Not to mention that the new Intel Iris Pro (5200) runs circles around AMD's top APU, including the GPU portion, while using far less energy.




Neo Cyrus
Senior Member



Posts: 10090
Posted on: 06/06/2013 05:03 AM
Saying it in general, it's flexible that it can be changed easily since it was designed to be modular which follows AMD's design principle of M-SPACE. The PS3 had one PPE and 8 SPE (1 reserved for the OS). The PPE was really just a really smart controller was all. The SPE did all the heavy lifting, they were not a "core" per se, but a specialized processing unit, just like the "cores" in your graphics card, they aren't really cores, yet they're sometimes marketed as such.

I don't know anything about M-SPACE (unless it's the shared memory space, what are the odds that's what M-SPACE stands for :wanker :), all I've learned about Jaguar however points to it being significantly weaker than even ancient CPUs.

As for the PS3 part...

That's a load of crap though and that's my problem, using that terminology then an ALU or pretty much any other core component is a specialized processing unit that can be "sometimes marketed" as a core. The SPEs were nothing more than off-core mini components. And the PS3 might as well have had 5 in best case scenarios and 0 in 99% of cases because that's what the reality was. 1 disabled for selling defective chips, 1 reserved for "security", 1 for outright spying on you, sending logs of EVERYTHING it can log to Sony's server every time you're connected online whether or not you log in. That's why PS3s with custom firmware would become banned even without logging in.

Sony abused the ignorance and stupidity of the general public and perpetuated the myth that the PS3 has 8 cores while the 5 available vector units were almost never used. I can count on one hand the amount of games I know used the available 5 for a fact, and they're all exclusives. It would sound awfully bad if the general public knew the 360 used the same core type but had 3 of them and 6 threads versus 1 core and 2 threads.

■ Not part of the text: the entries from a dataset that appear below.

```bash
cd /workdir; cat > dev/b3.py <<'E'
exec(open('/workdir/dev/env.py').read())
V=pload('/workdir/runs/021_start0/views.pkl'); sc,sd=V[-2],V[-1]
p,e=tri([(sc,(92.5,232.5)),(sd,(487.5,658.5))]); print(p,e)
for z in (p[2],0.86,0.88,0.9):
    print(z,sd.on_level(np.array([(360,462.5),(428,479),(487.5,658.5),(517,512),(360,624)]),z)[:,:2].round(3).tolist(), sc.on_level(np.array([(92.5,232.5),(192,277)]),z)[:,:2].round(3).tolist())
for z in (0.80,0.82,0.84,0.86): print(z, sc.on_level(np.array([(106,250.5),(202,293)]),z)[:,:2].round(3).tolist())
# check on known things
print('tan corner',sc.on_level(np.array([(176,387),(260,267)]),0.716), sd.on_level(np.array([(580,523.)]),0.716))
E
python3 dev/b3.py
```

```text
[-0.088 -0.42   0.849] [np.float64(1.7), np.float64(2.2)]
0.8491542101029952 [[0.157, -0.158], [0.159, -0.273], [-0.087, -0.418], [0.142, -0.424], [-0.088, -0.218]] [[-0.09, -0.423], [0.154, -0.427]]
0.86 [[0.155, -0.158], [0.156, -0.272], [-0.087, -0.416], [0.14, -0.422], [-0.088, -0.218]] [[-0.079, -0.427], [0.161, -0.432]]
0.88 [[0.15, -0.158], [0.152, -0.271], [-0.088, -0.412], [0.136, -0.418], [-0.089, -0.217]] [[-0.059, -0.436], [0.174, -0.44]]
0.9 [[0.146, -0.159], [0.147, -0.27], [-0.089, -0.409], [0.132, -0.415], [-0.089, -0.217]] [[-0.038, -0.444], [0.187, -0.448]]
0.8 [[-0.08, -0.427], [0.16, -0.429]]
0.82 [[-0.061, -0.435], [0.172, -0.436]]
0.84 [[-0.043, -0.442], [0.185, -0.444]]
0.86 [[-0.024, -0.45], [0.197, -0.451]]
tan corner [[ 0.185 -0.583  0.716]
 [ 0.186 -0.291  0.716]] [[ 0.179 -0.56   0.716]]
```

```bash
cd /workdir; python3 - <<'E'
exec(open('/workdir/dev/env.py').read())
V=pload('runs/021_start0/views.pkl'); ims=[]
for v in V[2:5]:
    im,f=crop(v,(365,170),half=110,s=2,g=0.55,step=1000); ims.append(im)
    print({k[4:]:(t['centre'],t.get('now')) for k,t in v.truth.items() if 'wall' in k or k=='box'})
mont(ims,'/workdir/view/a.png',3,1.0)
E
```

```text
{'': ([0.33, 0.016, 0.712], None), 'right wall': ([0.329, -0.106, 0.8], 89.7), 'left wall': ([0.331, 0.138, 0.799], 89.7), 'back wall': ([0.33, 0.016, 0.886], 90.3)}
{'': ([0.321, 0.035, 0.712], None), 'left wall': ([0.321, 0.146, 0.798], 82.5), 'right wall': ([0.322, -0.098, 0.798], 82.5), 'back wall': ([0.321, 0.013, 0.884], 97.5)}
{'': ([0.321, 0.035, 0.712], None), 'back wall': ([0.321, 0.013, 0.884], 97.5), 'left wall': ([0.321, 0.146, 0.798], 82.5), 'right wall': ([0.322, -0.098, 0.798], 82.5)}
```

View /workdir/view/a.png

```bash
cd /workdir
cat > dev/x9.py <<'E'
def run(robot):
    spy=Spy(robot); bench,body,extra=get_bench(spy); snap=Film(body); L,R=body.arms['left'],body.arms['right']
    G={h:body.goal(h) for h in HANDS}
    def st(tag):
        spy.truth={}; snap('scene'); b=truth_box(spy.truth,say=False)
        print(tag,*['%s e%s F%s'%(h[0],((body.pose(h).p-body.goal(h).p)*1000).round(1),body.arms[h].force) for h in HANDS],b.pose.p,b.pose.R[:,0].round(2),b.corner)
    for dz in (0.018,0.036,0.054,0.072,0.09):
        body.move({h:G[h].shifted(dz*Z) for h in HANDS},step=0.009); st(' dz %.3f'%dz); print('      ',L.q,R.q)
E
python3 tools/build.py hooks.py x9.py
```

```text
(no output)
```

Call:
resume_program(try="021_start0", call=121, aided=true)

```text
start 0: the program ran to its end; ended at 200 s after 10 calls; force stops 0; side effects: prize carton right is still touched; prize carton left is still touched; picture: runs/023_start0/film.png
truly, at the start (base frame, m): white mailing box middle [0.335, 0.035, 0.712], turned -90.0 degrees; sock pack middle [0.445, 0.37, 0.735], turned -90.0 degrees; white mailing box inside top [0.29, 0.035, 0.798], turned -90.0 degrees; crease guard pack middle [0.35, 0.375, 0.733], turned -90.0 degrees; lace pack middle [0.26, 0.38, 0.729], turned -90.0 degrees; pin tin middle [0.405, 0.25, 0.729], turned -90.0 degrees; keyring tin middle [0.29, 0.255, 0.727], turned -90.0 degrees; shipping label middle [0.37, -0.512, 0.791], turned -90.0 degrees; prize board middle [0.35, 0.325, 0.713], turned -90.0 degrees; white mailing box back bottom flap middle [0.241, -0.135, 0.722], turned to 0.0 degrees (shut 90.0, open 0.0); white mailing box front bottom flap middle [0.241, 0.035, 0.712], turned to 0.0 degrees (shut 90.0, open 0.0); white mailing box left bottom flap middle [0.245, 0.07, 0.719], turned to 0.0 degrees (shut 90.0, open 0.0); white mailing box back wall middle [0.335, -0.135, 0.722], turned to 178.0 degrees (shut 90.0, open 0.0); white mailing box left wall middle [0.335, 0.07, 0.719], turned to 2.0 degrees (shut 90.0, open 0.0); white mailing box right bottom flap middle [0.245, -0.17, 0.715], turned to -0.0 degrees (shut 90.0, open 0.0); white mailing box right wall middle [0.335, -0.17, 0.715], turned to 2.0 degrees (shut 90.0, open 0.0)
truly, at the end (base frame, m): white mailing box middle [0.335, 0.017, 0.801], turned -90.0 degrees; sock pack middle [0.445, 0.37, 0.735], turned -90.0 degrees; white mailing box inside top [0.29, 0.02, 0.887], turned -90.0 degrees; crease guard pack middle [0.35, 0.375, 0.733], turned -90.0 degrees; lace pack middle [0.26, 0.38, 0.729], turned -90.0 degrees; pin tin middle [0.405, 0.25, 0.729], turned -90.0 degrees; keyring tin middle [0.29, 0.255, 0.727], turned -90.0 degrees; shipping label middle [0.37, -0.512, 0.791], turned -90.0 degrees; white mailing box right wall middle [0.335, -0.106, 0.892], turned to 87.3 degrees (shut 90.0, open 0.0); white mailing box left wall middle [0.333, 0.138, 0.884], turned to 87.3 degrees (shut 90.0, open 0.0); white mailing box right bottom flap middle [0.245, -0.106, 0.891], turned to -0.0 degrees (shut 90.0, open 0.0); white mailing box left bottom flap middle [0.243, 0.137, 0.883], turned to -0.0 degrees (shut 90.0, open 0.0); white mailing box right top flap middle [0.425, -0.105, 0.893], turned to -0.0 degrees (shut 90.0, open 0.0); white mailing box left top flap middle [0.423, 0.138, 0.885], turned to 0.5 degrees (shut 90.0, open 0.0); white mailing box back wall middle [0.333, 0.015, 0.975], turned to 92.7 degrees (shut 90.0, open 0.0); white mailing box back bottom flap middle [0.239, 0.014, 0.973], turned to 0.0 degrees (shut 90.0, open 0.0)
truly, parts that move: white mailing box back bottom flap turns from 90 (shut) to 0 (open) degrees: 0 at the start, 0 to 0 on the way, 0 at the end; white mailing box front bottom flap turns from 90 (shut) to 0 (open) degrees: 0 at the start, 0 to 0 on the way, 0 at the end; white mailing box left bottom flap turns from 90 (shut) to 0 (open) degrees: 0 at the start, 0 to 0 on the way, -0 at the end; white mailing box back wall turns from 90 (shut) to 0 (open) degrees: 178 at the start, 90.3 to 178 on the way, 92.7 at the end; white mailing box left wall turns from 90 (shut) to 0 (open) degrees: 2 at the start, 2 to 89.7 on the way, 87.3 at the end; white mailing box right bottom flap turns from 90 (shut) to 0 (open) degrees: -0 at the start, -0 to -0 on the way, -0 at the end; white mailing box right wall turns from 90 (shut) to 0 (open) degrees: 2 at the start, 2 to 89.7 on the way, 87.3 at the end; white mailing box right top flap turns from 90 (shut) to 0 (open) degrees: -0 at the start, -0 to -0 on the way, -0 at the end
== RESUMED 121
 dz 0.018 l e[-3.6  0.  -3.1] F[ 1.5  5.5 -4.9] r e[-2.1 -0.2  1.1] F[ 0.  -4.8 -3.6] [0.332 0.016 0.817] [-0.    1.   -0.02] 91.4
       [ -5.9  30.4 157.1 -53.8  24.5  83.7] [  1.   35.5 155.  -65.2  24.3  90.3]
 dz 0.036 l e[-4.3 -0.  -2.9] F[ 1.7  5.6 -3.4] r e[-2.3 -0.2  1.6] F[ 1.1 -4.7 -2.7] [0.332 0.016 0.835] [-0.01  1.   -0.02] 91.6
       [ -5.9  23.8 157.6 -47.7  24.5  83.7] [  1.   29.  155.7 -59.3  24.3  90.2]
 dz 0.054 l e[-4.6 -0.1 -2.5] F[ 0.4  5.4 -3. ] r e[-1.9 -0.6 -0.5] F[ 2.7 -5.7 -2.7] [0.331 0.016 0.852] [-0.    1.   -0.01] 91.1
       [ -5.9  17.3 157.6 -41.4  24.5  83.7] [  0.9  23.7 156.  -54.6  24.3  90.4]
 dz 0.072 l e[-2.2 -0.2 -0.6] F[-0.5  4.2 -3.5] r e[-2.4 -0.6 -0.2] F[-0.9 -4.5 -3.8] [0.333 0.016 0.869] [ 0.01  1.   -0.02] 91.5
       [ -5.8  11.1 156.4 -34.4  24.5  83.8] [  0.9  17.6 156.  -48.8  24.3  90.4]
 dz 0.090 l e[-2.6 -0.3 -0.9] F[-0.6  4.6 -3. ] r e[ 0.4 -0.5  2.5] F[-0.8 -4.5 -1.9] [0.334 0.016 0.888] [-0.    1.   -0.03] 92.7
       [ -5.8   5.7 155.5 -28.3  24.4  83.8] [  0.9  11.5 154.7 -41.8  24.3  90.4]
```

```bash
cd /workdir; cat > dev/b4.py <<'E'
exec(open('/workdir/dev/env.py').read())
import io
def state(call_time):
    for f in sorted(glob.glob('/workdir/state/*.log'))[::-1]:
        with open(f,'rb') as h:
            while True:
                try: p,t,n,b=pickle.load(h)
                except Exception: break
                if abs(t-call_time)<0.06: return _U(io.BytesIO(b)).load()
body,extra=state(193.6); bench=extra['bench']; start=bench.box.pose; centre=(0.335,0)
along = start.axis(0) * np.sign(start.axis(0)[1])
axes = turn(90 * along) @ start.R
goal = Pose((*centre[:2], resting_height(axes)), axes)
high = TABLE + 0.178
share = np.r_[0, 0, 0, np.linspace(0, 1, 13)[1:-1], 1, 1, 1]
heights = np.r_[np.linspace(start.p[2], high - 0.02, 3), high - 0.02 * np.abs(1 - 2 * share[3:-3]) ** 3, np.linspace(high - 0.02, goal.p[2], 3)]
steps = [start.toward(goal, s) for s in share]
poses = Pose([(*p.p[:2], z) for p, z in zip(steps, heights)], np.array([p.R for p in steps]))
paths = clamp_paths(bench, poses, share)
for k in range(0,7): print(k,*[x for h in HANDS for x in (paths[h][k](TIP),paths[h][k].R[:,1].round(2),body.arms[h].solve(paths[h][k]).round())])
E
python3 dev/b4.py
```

The PS3 had a third of the cores of the 360 and significantly weaker GPU, yet almost every console owner believes the PS3 has more powerful hardware that was never fully utilized. :puke2:

I know you know this stuff, I just felt like writing it out.

The killer part about this is, those horribly weak consoles seem relatively reasonable now (for the time) compared to what's coming out. I have a toaster with more processing power than the upcoming consoles.